I rake him up and down slowly with another slow, suspicious look.

It just keeps getting weirder.

How can some farm boy retire in his early thirties?

“Twenty-five,” I say quietly.

“Sweet age for a lot of things,” he muses, smirking to himself.

Ugh. I feel like I’d have an easier time with ancient Greek than deciphering this dude.

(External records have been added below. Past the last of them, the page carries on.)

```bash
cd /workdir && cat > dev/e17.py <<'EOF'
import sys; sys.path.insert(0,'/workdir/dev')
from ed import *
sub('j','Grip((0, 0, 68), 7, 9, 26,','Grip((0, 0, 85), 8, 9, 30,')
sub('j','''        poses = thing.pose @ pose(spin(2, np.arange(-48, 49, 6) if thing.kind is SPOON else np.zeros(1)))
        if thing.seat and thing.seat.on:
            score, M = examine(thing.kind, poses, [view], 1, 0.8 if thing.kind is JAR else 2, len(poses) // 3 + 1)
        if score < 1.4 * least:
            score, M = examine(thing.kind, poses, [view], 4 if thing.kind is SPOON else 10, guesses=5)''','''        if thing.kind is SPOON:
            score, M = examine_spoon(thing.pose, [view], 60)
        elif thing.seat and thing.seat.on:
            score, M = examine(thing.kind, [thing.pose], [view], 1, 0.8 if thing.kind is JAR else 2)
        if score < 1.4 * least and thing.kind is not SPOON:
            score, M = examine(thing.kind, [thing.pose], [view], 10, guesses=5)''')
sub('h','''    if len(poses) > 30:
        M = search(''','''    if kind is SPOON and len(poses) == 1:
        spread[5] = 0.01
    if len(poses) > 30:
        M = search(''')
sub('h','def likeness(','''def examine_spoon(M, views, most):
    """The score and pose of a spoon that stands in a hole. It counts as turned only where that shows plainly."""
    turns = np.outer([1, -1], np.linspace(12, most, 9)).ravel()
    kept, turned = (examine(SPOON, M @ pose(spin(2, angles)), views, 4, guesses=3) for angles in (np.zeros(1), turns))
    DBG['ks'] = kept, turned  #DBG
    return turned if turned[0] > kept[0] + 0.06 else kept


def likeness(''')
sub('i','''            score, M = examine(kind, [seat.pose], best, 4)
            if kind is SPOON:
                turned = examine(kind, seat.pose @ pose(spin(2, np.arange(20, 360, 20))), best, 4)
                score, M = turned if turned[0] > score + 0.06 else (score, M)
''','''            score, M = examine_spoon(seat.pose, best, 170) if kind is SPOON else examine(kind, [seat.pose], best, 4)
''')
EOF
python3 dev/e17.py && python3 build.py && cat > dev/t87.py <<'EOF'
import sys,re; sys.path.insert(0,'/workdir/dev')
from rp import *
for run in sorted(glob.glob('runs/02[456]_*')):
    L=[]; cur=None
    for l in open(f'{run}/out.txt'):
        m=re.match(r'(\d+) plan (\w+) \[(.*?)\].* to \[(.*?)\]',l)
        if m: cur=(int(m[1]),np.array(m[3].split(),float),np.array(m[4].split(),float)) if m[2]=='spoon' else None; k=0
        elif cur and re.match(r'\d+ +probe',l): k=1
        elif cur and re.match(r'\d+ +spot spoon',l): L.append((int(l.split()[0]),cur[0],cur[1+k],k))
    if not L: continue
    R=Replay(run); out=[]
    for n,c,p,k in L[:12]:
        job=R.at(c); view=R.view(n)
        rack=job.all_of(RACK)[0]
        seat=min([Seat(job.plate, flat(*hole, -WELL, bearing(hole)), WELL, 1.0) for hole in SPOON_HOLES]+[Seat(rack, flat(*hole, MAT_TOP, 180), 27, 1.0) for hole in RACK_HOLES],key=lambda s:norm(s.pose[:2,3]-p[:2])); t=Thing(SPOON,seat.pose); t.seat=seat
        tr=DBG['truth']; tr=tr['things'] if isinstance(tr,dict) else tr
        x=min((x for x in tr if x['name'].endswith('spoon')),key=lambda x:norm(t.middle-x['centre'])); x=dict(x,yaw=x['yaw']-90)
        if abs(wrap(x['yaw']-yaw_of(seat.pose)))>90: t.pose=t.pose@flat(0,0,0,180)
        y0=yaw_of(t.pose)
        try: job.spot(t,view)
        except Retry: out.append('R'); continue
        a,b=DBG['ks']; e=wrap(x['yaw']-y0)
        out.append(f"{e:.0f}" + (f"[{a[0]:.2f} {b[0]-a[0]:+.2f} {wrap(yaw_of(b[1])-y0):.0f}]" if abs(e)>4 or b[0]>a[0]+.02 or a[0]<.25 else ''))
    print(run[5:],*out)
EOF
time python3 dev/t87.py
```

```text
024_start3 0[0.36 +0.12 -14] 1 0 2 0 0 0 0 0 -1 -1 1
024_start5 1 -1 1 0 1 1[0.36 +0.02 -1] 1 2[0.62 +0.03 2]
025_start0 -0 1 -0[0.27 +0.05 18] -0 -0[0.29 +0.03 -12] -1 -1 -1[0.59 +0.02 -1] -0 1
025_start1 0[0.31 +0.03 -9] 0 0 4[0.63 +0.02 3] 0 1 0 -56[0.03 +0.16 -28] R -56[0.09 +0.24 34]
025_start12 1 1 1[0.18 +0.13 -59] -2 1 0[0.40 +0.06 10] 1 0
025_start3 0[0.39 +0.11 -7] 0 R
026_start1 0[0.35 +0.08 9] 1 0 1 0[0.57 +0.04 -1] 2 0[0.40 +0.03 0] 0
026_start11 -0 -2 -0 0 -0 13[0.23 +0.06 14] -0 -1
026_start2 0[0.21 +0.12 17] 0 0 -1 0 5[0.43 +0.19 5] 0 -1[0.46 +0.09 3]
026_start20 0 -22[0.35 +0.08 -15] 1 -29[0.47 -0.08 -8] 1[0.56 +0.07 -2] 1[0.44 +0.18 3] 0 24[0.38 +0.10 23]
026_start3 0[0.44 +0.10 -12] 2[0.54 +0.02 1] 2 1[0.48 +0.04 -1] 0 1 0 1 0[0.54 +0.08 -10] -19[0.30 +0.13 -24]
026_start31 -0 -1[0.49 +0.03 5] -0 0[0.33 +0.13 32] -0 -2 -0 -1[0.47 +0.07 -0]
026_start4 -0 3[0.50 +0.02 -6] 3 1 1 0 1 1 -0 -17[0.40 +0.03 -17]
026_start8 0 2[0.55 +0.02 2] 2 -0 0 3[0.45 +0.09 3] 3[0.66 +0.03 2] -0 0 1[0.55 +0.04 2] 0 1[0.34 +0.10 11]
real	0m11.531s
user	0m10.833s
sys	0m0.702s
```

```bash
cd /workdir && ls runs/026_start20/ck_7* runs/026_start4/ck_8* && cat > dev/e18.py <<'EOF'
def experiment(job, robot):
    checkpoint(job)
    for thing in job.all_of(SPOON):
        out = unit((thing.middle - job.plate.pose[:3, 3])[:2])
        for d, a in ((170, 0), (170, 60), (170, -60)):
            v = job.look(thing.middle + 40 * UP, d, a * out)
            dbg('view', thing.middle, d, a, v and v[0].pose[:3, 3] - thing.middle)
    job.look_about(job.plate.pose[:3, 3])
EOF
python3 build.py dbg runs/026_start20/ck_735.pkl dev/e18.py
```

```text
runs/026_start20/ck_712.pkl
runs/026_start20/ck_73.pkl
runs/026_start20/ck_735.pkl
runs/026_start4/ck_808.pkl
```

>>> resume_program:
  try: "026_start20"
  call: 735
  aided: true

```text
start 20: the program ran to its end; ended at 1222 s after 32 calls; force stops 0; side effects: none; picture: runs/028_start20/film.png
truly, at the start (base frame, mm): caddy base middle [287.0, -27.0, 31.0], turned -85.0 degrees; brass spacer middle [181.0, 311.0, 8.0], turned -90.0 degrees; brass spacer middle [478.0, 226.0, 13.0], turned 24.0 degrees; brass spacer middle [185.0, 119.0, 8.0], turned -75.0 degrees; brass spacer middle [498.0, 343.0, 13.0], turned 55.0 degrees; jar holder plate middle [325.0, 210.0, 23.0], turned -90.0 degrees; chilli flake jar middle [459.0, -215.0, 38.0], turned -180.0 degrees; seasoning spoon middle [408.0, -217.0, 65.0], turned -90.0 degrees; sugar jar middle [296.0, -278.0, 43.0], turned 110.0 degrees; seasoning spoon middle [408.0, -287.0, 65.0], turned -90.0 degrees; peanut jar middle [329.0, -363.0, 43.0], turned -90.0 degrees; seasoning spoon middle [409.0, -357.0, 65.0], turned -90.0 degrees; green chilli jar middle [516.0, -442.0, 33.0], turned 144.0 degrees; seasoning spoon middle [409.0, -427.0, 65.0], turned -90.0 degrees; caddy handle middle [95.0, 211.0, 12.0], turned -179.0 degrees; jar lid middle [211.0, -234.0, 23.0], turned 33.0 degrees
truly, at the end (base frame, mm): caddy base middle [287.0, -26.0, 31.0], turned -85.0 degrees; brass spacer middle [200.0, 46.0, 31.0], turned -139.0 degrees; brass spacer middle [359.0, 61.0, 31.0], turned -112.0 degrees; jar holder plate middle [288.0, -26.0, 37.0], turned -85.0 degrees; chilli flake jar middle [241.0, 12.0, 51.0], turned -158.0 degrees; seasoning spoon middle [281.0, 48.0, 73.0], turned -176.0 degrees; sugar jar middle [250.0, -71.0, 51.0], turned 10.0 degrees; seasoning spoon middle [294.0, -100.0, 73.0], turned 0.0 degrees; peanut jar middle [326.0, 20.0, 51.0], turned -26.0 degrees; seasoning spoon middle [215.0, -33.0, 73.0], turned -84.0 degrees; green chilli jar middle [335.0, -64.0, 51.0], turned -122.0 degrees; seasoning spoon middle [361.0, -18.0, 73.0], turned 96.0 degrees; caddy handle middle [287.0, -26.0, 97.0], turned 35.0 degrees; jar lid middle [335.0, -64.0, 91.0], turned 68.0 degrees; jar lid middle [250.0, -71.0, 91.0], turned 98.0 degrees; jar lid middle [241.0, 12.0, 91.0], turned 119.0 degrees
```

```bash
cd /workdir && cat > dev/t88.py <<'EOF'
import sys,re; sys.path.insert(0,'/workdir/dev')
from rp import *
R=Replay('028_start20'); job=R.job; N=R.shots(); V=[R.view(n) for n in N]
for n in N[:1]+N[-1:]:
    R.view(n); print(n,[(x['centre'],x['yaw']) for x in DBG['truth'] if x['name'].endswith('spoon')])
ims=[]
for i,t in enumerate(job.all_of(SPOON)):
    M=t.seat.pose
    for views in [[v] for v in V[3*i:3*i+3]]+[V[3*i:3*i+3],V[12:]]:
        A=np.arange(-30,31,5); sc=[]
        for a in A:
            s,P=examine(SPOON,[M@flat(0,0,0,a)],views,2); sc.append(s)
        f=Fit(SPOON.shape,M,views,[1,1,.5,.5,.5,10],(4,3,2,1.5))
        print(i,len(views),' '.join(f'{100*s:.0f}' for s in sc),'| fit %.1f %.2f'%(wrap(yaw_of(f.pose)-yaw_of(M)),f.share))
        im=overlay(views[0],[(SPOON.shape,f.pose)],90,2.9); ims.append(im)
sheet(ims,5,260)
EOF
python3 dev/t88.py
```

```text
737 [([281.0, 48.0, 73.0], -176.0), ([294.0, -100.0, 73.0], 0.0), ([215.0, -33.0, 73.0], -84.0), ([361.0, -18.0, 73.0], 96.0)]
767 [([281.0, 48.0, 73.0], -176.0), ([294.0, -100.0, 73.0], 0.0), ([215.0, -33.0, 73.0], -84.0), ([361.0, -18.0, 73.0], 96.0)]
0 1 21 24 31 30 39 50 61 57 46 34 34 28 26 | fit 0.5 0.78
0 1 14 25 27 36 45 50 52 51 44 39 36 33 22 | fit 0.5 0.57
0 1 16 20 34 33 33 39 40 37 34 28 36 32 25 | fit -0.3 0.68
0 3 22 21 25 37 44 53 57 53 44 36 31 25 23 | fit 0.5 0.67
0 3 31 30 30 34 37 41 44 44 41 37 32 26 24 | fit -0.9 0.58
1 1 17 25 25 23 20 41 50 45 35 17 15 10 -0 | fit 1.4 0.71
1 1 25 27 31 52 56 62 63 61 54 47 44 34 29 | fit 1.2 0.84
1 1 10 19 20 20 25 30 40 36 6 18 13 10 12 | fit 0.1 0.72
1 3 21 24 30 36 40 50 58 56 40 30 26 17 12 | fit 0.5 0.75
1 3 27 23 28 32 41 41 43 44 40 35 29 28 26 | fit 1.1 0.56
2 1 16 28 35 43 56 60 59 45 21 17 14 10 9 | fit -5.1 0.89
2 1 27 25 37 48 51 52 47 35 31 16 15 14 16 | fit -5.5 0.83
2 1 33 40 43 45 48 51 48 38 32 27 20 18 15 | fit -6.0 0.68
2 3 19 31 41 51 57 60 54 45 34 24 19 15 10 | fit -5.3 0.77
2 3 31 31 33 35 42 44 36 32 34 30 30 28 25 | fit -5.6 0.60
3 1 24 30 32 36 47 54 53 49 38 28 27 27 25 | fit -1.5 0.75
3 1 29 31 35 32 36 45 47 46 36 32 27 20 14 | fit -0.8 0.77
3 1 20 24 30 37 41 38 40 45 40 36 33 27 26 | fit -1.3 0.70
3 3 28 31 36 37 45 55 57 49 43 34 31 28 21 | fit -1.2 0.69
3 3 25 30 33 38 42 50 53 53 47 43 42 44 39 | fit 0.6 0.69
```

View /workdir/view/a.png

“While we’re playing twenty questions, how about you tell me what you’re doing in the middle of North Dakota, pulling Rosie and Stern through a blizzard, with a charmer like Dickless Pete on your heels?”

I try not to burst out giggling at his nickname for Pete.

“That’s…kinda a long story.”

“We’ve got the time. In case you hadn’t noticed, we’re barely moving five miles an hour in this mess.”

I nod slowly. Maybe so. But my stomach practically eats itself at the thought of confessing our whole dilemma to a total stranger.

“Well, I would, but…it’s not my story to tell.”

“Your father’s?”

“Right.” I hold in a breath, not really wanting to direct him at Dad either, especially in his weary state.

Ridge’s gaze remains fixed on the road, staring through the billowing snow that’s coming down at a faster clip now than it was before.

“Fair enough. You’re lucky he’s still around,” he says. “My old man died when I was eight. Not that I’d seen him a whole lot before then—busy man, big company, maybe you know how it is—then my mother died a few years back.”